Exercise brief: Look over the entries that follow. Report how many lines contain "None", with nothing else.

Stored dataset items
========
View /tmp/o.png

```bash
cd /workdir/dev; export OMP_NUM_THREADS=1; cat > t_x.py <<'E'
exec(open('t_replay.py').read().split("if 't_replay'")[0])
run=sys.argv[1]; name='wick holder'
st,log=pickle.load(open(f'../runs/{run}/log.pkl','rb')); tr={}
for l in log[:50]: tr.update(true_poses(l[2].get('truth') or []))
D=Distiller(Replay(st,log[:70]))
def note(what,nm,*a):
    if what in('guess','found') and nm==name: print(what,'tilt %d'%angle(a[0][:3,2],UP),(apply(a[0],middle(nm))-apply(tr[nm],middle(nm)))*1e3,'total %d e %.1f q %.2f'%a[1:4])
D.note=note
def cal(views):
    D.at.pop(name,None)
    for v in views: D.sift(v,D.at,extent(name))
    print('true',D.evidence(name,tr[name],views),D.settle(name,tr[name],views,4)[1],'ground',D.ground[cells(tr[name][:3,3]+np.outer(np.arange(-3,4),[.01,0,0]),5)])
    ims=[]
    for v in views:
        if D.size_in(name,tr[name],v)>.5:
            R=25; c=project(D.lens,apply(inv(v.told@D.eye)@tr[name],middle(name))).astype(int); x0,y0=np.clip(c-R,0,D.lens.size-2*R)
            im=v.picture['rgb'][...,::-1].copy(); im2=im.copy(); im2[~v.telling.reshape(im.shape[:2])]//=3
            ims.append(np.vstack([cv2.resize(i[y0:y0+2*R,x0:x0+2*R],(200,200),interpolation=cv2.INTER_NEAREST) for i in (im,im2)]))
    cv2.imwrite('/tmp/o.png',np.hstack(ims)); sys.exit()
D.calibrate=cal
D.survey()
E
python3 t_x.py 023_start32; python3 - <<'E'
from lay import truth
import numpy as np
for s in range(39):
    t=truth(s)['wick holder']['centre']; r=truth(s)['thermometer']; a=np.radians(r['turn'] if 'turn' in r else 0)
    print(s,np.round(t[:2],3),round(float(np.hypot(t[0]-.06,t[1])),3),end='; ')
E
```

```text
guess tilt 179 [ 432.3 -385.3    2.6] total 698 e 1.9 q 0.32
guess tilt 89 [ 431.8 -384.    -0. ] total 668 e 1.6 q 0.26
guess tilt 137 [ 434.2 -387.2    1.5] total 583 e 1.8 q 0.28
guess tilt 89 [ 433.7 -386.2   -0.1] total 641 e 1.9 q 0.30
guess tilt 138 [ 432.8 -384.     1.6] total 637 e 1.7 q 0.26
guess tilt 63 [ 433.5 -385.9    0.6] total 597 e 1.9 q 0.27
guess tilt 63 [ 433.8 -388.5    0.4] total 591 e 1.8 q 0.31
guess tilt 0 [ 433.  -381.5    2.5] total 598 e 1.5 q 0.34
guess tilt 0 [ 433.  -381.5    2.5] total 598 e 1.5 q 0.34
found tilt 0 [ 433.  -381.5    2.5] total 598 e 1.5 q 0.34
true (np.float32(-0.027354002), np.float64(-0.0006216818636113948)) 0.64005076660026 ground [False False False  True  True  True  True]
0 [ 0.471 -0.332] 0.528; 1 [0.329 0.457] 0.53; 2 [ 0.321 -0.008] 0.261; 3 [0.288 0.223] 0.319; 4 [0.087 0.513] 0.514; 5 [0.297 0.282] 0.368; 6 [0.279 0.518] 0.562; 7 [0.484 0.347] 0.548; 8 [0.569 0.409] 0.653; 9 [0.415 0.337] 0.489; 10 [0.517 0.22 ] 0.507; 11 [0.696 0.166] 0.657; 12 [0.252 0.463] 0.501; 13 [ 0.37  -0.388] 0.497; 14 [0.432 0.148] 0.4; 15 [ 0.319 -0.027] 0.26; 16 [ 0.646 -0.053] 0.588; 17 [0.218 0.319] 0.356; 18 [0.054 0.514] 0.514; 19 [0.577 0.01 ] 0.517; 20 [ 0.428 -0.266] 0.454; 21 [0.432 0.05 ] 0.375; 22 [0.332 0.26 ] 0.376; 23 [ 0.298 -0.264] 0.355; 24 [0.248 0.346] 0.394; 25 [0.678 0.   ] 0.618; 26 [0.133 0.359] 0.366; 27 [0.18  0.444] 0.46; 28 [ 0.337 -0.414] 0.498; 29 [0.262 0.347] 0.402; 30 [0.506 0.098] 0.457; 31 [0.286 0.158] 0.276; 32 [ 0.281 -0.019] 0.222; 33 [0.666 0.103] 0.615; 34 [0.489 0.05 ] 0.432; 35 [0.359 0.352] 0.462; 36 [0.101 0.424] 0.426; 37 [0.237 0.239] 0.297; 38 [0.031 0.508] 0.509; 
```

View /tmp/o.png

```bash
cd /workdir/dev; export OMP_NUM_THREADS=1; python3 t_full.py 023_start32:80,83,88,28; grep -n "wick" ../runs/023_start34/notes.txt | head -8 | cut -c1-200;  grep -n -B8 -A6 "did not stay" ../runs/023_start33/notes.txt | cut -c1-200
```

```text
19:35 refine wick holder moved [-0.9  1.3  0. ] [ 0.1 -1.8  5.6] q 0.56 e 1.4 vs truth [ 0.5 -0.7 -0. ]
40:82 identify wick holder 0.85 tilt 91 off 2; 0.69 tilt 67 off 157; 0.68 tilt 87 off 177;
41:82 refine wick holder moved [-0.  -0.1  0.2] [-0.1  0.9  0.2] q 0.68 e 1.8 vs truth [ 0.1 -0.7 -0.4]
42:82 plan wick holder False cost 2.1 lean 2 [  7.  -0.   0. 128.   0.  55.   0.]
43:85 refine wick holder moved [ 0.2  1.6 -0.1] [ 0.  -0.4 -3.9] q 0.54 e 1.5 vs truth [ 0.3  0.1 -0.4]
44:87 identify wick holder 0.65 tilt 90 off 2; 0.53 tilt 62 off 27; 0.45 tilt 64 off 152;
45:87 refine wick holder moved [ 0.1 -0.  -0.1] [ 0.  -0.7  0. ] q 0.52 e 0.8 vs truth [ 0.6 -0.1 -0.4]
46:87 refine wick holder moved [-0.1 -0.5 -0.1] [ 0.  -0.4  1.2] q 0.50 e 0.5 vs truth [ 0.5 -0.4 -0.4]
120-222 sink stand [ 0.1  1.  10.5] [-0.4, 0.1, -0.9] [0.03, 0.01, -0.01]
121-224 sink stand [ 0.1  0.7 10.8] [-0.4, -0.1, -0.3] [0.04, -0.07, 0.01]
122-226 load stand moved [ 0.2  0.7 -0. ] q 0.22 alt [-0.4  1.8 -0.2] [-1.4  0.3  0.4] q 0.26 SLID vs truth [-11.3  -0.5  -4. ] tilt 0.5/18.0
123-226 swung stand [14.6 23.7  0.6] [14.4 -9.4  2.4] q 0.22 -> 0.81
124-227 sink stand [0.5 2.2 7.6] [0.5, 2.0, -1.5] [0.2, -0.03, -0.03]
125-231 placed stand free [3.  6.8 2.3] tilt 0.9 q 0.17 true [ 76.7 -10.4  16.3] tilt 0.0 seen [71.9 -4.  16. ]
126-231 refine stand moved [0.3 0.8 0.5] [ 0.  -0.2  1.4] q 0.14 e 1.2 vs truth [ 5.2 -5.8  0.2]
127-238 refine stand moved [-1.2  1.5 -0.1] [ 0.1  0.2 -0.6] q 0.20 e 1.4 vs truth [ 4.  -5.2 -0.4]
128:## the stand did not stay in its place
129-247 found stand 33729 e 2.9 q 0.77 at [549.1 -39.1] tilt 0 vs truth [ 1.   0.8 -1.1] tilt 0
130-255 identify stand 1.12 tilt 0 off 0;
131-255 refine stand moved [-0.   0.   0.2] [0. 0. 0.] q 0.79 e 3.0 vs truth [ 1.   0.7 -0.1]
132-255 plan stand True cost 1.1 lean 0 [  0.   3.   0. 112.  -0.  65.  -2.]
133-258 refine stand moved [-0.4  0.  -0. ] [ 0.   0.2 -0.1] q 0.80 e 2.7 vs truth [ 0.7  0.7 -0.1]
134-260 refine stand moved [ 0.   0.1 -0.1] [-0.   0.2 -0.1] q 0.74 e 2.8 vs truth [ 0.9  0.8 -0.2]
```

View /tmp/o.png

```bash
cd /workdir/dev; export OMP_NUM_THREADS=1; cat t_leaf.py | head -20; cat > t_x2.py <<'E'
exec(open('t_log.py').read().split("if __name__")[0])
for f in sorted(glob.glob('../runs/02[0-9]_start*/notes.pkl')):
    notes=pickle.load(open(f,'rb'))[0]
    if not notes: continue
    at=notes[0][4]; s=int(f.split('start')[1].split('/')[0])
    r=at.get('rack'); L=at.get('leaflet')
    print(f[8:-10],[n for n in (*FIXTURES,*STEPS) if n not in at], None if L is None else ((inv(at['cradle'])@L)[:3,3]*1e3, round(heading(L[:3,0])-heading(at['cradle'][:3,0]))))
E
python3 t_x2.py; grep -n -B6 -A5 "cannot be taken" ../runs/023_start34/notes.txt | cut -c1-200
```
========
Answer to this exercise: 2